Article 3: Supporting Decision Making in Patient Risk Assessment Using a
Foreword
Introduction
Motivation
In the specific case of patient risk assessment, there are protocols that describe decision-making criteria. Therefore, we developed a model based on MCDM principles to represent the decision problem of patient risk assessment in primary care.
Research Problem and Question
We demonstrate the potential of the proposed approach by applying it to a primary care facility in Brazil. How the practices, protocols, mental models and decision-making of healthcare professionals can be built into an inference engine capable of providing a decision support tool to improve work situations in patient risk assessment in primary care.
Materials and Methods
One of the most important normative approaches to decision theory is the expected utility model. Finally, equation 5-2 shows the risk to the patient (Rp), obtained by the sum of each sub-criterion, multiplied by its relative weight (λs), and multiplied by the relative weight of the main criterion (λC).
Results
For example, we can see in Figure 5-28 that the risk of the first patient is located between the green, yellow and red fuzzy sets, but most of its area occupies the yellow space, which means that according to the approach we propose in this paper, the patient must potentially be assigned the risk yellow.

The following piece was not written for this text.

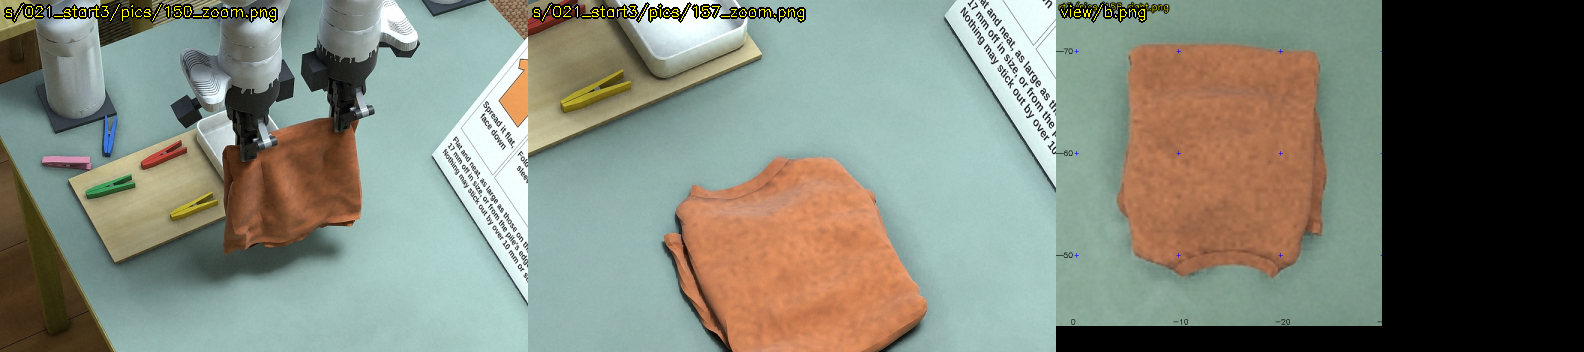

Similarly, in figure 5-29 we see the conditions for the second patient, where the calculated risk mainly occupies the green fuzzy set, which shows the potential for the risk green for this scenario.
Discussion
Furthermore, we see in Figure 5-30 shows slightly greater potential for the color green rather than the color yellow, with little potential for the color red in the third scenario. Regarding the third scenario, 60% of the respondents said that the color should be assigned to the patient green, and 26% said that the patient should be assigned yellow.
Conclusions
Aspects of shared decision-making in the medical context, many of which emphasize patient-physician shared participation in the medical decision-making process, should be considered in these cases (MOUMJID, GAFNI, et al., 2007). It would therefore be interesting to implement such a function in the fuzzy model to support this problem and provide more consistent risk suggestions.
Article 4: A Hierarchical Approach for Triage on Family Health Care
Foreword
Introduction
Thus, the approach proposed in this work is inspired by Primary Health Care Institutions (PHFs) implementing a family health care strategy in the city of Rio de Janeiro. In this paper, we propose an approach to provide multiple inputs to the risk assessment process in primary health care.
Motivation
We use concepts of Fuzzy Logic and Analytical Hierarchy Process (AHP) to contribute to the standardization of this process, to minimize discrepancies in patient risk assessments between teams, thereby improving the quality of decision making. Considering the range of decisions that professionals make in carrying out their activities, the complexity of the system in which their work is carried out, which literally involves the life and death of people – the approach presented in this article can make an important contribution to improving working conditions, providing more input for decision-making.
Results
This set of criteria/symptoms proposed by the authors was presented to the professionals working in PHF. In the case shown in this work, for each degree of risk represented by a color there is a series of criteria.
Conclusions and Further Work
In this chapter we present a discussion of the results of this thesis, as a summary of the discussions presented in the results chapter. Making Health Care Safer II: An updated critical analysis of the evidence for patient safety practices.